The energy-separation curve for two atoms, a distance, r, apart is: U(r)=−A/r^m+B/r^n
Derive and expression for the stiffness of the bond at the equilibrium spacing, in terms of A, B, m, n, and r0.
S=dF/dr at r=r0:
I don't know what F is, but
dU/dr = Am/r^(m+1) - Bn/r^(n+1)
So, plug in r0 and you have
dU/dr(r0) = Am/r0^(m+1) - Bn/r0^(n+1)
To derive the expression for the stiffness of the bond at the equilibrium spacing, we need to find the derivative of the potential energy function U(r) with respect to the distance r, and then evaluate it at the equilibrium spacing r0.
First, let's find the derivative of U(r) with respect to r:
dU/dr = d(-A/r^m + B/r^n)/dr
To differentiate the terms with respect to r, we need to use the power rule for differentiation.
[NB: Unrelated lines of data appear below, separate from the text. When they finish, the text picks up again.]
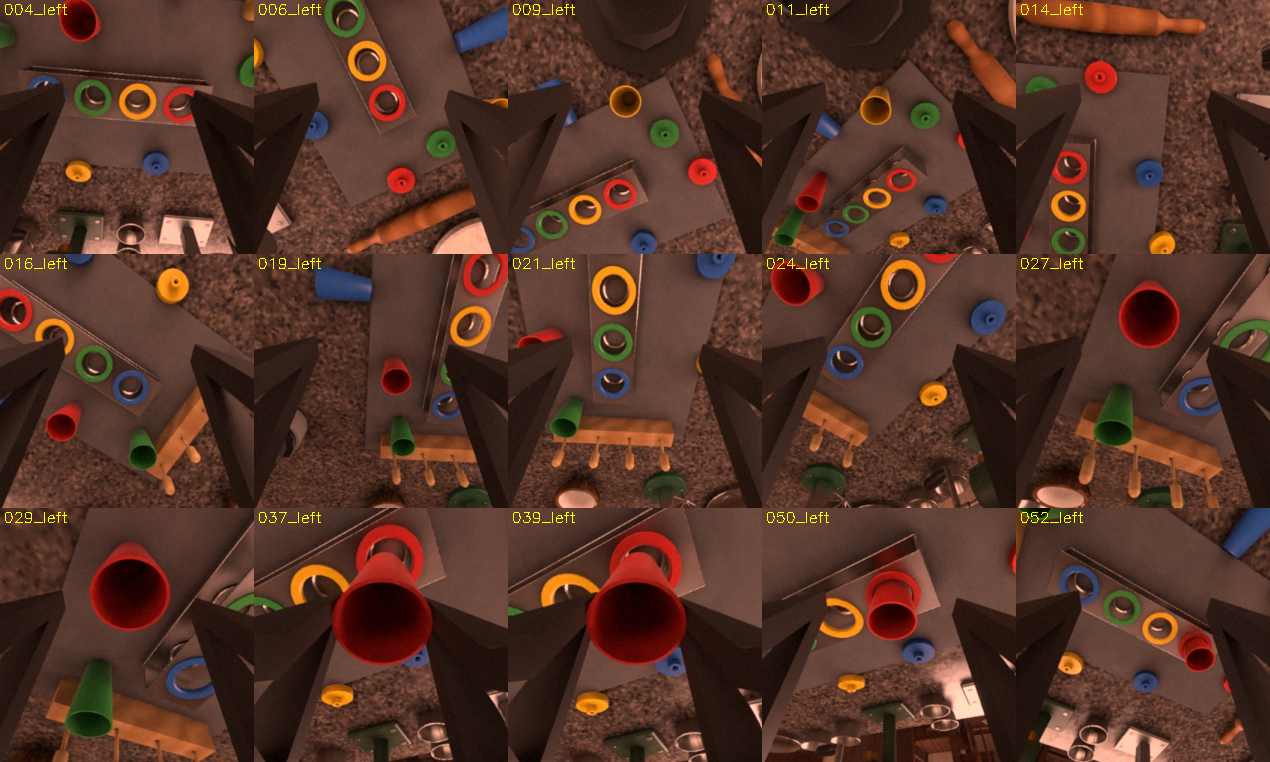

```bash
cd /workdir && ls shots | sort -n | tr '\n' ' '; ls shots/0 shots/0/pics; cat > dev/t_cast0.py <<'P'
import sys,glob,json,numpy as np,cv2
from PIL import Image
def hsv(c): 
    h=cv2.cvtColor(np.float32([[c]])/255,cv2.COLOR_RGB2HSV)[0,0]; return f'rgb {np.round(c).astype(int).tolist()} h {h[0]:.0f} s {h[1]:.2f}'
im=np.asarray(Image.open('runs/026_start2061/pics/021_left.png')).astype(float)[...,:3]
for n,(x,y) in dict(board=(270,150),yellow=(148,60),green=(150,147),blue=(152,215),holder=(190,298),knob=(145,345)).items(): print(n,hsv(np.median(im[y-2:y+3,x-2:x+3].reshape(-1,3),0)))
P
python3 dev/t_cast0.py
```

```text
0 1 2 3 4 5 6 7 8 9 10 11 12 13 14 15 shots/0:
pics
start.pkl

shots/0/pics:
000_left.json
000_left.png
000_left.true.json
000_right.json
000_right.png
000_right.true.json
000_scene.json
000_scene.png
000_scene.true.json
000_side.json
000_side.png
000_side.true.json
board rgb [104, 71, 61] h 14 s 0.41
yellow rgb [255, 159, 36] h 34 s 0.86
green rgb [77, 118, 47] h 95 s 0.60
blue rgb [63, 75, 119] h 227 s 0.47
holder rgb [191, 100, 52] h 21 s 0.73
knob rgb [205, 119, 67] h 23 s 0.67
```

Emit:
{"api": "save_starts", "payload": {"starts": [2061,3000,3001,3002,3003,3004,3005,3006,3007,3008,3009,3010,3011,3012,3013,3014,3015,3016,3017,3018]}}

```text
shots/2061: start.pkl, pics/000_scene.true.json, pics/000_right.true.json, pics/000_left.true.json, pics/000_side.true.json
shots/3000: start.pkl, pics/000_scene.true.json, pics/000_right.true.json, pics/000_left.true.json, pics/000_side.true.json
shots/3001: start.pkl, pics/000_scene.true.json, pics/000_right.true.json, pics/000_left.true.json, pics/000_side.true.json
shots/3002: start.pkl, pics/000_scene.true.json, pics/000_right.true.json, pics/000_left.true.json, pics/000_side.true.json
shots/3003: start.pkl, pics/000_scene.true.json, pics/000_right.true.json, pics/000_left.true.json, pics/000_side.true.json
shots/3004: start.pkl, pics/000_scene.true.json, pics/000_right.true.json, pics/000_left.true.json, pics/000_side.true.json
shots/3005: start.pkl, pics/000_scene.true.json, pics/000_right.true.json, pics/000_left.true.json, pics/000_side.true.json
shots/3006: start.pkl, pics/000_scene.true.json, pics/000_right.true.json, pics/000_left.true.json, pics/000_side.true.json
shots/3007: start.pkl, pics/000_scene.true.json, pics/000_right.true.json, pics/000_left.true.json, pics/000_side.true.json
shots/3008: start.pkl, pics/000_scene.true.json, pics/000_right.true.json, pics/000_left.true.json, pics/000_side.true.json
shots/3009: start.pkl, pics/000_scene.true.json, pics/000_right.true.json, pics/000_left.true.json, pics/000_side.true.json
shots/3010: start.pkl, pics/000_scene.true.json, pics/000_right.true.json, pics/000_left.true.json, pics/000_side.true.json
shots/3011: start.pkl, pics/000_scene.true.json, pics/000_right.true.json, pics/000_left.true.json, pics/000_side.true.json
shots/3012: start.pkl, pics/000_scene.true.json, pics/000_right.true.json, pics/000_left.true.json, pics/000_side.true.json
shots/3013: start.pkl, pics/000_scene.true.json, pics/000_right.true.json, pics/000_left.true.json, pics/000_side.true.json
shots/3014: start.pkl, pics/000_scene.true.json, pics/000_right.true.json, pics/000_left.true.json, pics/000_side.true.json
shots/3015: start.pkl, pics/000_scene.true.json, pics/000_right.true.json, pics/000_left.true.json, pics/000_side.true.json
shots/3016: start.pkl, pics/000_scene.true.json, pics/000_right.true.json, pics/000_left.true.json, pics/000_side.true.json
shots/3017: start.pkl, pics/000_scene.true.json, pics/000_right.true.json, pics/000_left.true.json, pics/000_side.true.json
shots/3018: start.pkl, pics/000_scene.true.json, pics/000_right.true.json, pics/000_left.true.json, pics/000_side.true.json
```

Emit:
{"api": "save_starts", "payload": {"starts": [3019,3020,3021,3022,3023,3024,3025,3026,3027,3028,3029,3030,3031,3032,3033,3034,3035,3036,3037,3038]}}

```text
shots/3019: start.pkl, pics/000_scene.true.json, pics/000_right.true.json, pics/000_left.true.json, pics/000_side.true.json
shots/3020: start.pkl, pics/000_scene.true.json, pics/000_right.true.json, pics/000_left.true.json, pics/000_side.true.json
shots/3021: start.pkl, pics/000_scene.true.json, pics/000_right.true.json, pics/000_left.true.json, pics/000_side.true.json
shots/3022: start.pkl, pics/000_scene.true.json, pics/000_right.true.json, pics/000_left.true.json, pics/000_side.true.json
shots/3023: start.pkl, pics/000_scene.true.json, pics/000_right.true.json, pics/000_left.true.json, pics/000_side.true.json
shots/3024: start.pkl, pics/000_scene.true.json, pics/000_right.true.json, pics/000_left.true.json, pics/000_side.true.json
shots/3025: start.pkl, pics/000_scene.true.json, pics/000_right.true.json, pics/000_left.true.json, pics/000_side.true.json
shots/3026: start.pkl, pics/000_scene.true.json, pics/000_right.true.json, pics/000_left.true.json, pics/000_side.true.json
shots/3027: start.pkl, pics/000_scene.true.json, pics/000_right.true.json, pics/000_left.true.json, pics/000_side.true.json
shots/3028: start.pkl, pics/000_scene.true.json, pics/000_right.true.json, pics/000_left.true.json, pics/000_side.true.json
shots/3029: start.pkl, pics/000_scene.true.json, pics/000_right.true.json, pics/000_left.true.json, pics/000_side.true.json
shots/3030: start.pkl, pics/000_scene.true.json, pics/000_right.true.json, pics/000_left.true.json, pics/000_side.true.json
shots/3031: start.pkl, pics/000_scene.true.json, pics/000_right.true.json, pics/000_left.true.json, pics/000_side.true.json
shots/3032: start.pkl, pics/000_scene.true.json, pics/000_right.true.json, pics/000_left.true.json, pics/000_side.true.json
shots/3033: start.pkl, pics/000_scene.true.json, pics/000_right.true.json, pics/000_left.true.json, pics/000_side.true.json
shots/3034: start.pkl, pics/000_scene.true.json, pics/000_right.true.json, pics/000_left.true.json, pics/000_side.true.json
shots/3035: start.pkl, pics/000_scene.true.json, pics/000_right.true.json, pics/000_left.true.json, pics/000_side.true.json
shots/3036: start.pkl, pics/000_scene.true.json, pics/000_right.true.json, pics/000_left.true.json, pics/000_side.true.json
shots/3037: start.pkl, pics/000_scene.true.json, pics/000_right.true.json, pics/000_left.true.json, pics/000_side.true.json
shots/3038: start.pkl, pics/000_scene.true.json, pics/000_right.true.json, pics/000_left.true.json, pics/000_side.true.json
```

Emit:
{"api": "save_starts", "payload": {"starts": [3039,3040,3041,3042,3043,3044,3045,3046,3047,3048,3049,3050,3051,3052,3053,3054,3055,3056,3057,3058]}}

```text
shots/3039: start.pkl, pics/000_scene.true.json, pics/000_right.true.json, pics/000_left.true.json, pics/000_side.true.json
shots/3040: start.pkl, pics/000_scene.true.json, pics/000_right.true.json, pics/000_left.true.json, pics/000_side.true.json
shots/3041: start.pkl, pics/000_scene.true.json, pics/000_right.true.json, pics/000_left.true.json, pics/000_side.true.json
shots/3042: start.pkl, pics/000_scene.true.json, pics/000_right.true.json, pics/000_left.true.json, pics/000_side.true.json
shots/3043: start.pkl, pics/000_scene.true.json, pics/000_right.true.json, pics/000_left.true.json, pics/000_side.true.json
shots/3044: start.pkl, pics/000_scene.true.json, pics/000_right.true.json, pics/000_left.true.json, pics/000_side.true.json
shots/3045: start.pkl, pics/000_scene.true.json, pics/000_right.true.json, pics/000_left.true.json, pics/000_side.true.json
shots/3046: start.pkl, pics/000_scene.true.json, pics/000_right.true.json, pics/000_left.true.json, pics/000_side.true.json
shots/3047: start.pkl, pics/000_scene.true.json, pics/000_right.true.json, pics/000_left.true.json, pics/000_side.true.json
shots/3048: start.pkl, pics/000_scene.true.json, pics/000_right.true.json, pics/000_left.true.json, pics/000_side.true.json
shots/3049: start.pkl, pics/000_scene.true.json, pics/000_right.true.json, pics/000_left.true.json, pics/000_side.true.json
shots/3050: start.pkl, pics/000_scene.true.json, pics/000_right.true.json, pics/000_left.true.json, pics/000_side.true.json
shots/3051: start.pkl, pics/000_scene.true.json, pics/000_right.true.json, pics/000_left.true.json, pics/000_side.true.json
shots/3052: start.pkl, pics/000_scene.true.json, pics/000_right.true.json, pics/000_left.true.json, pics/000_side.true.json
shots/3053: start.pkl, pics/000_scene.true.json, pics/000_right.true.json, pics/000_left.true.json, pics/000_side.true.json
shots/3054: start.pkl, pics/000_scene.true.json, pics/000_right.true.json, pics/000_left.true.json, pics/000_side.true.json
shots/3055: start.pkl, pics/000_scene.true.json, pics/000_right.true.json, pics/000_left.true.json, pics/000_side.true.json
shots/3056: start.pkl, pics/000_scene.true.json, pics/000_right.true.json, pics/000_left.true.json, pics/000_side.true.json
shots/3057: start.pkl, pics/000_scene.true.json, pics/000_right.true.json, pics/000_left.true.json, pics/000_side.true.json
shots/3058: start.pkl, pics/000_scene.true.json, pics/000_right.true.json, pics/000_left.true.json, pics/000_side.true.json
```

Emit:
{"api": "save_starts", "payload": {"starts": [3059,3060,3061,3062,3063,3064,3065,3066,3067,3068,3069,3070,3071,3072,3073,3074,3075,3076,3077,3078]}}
The power rule states that if we have a function of the form f(x) = x^k, then the derivative df/dx is given by df/dx = kx^(k-1).
Applying the power rule to the terms in U(r), we get:
dU/dr = (Am/r^(m+1)) - (Bn/r^(n+1))
Now, we can evaluate this derivative at the equilibrium spacing r0. Let's call the derivative at r=r0 as S (stiffness). So, we have:
S = dU/dr evaluated at r0
S = [(Am/r0^(m+1)) - (Bn/r0^(n+1))] evaluated at r=r0
S = Am/r0^(m+1) - Bn/r0^(n+1)
Therefore, the expression for the stiffness of the bond at the equilibrium spacing r0 is:
S = Am/r0^(m+1) - Bn/r0^(n+1)
This expression represents the stiffness of the bond and is written in terms of constants A, B, exponents m and n, and the equilibrium spacing r0.